A conversation with a former Autodesk Fellow
Lt. Colonel Cataleya “Cat” Carlson recently spent 10 months at Autodesk as part of the Secretary of Defense Fellowship program, designed to provide leadership experience and development for military personnel in the civilian sector. Although she didn’t know much about Autodesk before she joined the company as a fellow, she quickly became a big fan, particularly for its employee-first focus and commitment to making the world better. Her fellowship also allowed Cat to learn more about the business and technical world.
We recently talked with Cat about her experiences at Autodesk, what she learned during her 10 months with the company, and her military background and proudest accomplishments – so far.
Tell us about your military background.
I grew up as a military brat and traveled the world before I was six. I initially joined the Air Force as a chemist but was concerned with where that career field was taking me. I saw a flyer at the gym offering a 20-minute ride for $20 in an Aeroclub plane and decided to check it out. I instantly fell in love with flying and spent the next year dedicated to getting my pilot’s license. I got selected for pilot training and I’ve been a C-130 pilot since 2009. Some of my military highlights are circumnavigating the world twice in a C-130 and my overseas assignments in Japan. I’ve been told people in Autodesk will be the highlight of my career second only to my time commanding a squadron in Japan.
Talk about your role as a fellow at Autodesk.
My fellowship at Autodesk was a welcome pause from the constant churn of the military. It’s good to have a break from that pressure and experience something I haven’t done yet in my professional life. I’ve been in the military for 19 years and I grew up in a military family so that’s all I knew.
I wasn’t familiar with what a tech company does or the practice of foresight. After seeing what the Autodesk strategic foresight team does, I recognized some areas of potential improvement for the military regarding its own foresight practice. I intend to continue working with the team to develop a curriculum or best-practices to share with military officers.
How did you learn about this opportunity at Autodesk?
As part of the Senior Service College with the military, I could apply for certain programs ranging from the War College to Foreign School exchanges to multiple different fellowships. There were 17 fellows competitively selected for this track and we each had to rank our top choices based on which companies offered fellowships. I spent a lot of time looking at the list and after doing more research, Autodesk quickly moved to the top of my list. As I learned more about the company, I respected the vision, the mission, the purpose of Autodesk. And once I joined Autodesk, I realized it wasn’t all smoke and mirrors. Everyone I ran into really wants to make a positive change in the world and they’re working hard towards that.
What was a highlight of your time at Autodesk?
I talked often with other fellows at different companies and bragged about how great Autodesk is. When I got to host them, it was fun to show off how awesome Autodesk is. They got the full San Francisco experience and got to see how Autodesk is driving change in the world in a positive way while also taking care of their people.

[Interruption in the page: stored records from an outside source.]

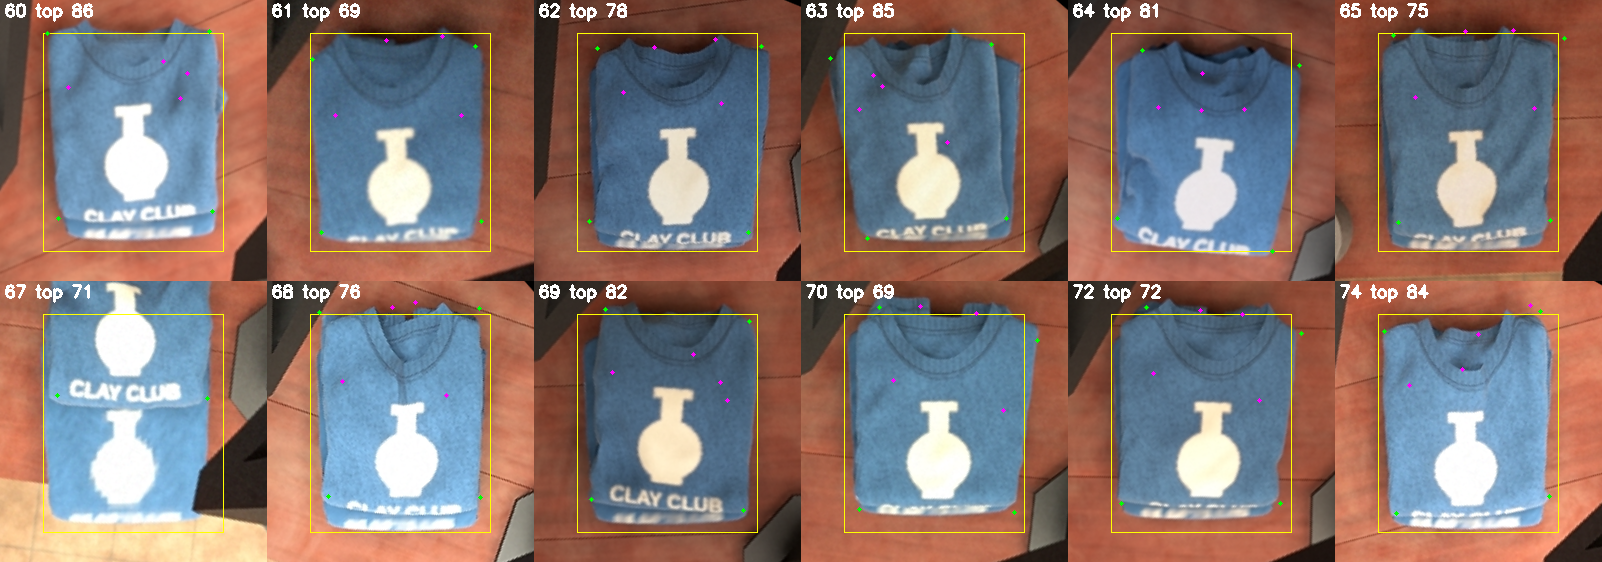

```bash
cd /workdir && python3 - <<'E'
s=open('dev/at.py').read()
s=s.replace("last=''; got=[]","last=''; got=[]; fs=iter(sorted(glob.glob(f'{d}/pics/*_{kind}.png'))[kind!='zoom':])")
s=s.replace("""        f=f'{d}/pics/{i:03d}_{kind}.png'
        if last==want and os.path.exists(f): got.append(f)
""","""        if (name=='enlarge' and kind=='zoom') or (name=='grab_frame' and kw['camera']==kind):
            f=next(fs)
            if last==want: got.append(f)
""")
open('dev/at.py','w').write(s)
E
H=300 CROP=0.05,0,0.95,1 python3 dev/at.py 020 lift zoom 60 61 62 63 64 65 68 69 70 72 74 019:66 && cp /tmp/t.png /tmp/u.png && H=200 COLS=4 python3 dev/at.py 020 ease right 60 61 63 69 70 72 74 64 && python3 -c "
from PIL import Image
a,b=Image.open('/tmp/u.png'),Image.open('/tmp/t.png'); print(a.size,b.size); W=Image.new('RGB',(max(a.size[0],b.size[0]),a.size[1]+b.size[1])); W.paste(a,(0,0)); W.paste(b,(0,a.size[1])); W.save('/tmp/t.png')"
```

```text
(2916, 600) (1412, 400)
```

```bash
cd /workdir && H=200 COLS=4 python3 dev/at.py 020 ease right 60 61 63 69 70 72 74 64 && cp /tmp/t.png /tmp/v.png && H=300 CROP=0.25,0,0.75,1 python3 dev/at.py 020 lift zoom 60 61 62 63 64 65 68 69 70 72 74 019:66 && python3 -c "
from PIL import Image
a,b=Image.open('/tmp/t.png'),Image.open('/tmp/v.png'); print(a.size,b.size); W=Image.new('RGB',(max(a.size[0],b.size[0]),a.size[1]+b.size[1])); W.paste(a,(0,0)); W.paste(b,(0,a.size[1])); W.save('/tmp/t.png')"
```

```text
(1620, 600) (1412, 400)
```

What’s your proudest accomplishment so far?
While I love my military career and the education I’ve pursued, I’m most proud of being an aunt to my five nieces and one nephew who really look up to me. My brother’s two youngest girls are attached to my hip when I visit them, and I’m proud to inspire and support them in anything from sports to flying airplanes to pursuing their education goals! One of the best parts of my Autodesk fellowship was being so close to my family and getting to spend more time with them.